How to Manage Transactions in a Microservice Architecture
It is much more difficult to build sequential chains of operations in microservice products than in monoliths. Distributed transactions accompany the threat of data inconsistency, and developers have to figure out how to teach their microservices how to report their activity. Today, we discuss the Saga design pattern that we use to manage transactions within our products.
A monolithic application utilizes a single database, and each transaction has a beginning and an end. We are confident that the data of any multi-step process in such an architecture will be consistent.
When we switch to microservices, this confidence disappears. Each microservice works independently and saves its data to its own database, and these databases can be fundamentally different from each other. Operations are asynchronous in nature, and it is almost impossible to accurately control their activity within a multi-stage process.
A couple of examples of what the inconsistency of data can end up costing you
Consider the case of a banking application with the money transfer feature. This feature works on two microservices: one is responsible for withdrawing money from one account, and the other is responsible for transferring it to another account. If developers have not taken care of data consistency, a failure of one of the microservices or the bus-line through which they communicate can lead to the loss of money.
Another example is a large corporate product with complex internal logic. Let's take an electronic document management system: it accepts scans from the user, then sends some data to accounting, some to financial systems, and the documents themselves to an electronic archive, etc. Without distributed transaction control, all internal processes become a black box. If any errors occur, we don't have the option to stop and restart the process. We cannot partially upload the properly executed documents and return the rest to the user, it functions on an "all or nothing" basis.
To avoid those sorts of conflicts in a microservice product, and so that the data is not lost and remains consistent, we use the Saga design pattern.
How Saga Operates
Technically, Saga is a separate microservice that uses the bus-line to receive event messages sent from other microservices. There are two ways Saga functions:
- Saga checks the process template and gives the command to other modules.
- Other modules independently subscribe to events that affect their activity, and when an event occurs, they act according to the process template.

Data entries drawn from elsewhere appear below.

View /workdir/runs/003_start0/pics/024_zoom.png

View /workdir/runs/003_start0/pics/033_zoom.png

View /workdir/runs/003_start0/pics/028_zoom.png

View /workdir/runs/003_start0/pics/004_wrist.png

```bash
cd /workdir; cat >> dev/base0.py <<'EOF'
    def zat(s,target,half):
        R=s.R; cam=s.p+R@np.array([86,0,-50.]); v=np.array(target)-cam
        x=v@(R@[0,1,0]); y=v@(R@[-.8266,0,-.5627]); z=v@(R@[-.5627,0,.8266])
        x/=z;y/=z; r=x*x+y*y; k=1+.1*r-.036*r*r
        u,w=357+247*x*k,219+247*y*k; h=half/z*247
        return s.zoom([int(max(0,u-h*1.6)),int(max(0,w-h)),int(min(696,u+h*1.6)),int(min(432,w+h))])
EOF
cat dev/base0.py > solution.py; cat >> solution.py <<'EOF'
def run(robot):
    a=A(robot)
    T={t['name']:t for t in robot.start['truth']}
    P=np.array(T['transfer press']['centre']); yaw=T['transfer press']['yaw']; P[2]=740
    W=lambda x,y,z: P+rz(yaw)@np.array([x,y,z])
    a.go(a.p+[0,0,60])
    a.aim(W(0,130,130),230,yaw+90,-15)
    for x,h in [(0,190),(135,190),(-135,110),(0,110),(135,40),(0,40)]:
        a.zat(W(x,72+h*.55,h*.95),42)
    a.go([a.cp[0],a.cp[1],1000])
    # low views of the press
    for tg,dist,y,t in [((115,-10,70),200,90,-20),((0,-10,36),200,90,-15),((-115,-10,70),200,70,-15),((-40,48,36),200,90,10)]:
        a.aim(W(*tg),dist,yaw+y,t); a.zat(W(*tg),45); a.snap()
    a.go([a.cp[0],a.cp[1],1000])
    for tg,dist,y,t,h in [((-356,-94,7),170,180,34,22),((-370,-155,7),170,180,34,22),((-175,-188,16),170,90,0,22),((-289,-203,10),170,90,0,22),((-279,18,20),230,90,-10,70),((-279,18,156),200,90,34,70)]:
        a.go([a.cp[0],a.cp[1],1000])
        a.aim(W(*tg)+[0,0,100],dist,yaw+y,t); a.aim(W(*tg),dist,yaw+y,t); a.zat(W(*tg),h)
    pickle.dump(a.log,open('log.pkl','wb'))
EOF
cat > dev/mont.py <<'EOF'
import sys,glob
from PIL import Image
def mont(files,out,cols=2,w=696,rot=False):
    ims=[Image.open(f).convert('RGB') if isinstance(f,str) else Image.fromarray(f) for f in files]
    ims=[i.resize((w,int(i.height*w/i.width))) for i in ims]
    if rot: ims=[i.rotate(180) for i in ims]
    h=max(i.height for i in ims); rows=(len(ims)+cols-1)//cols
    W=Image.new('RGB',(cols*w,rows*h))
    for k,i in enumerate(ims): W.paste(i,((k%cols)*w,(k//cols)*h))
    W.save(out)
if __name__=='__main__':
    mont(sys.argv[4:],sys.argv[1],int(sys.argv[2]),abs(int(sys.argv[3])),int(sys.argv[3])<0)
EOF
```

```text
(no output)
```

This approach is used in both short-term and long-term processes, which may require many sequential actions, switching from system to system, and can last for several days.
Using Saga in our practice
Example 1: In the system that works with media files of the DAM (Digital Asset Management) type, users can upload dozens of photo and video files at a time, and each of them passes through several microservices as they are added.
Without Saga, users won't know when these files are available for further processing, and if the page freezes or updates, the download process is forced to restart.
Saga allows us to show users download progress, request additional data from them without having to interrupt the process, and cancel the download, if, for example, the system detects a wrong file has been attached by the user.
Example 2. In the system for business trip expense reports, employees sequentially enter various kinds of data and upload receipts and documents. Saga coordinates this entire process in full compliance with the company's internal regulations. The product architecture is built on a business process that would otherwise have to be completed offline. Therefore, the IT system works transparently for a business.
Alternative approaches, or why we chose Saga
Beside Saga, there are other approaches to managing distributed transactions.
Distributed transaction coordinator. This is similar to Saga, but instead of listening to the data bus-line, and sending messages to microservices through it, the orchestrator works directly with the microservices database.
Limitations:
- This option is technically more complex.
- If microservices have different types of databases (for example, MS SQL and MongoDB), this method will not work at all.
Outbox-Inbox. Microservices exchange messages directly, without an orchestrator. If you go back to the example with the banking application, when transferring money, one microservice saves a message about sending in its Outbox, and the other one writes a message about receiving in its Inbox. If a failure occurs, you can compare their boxes and achieve data consistency.
Limitations:
- This is quite a well-behaved method, but it is only suitable for simple processes. If three or more services are involved in a transaction, it becomes too resource-intensive to control their interaction.
This is where you should think about Saga.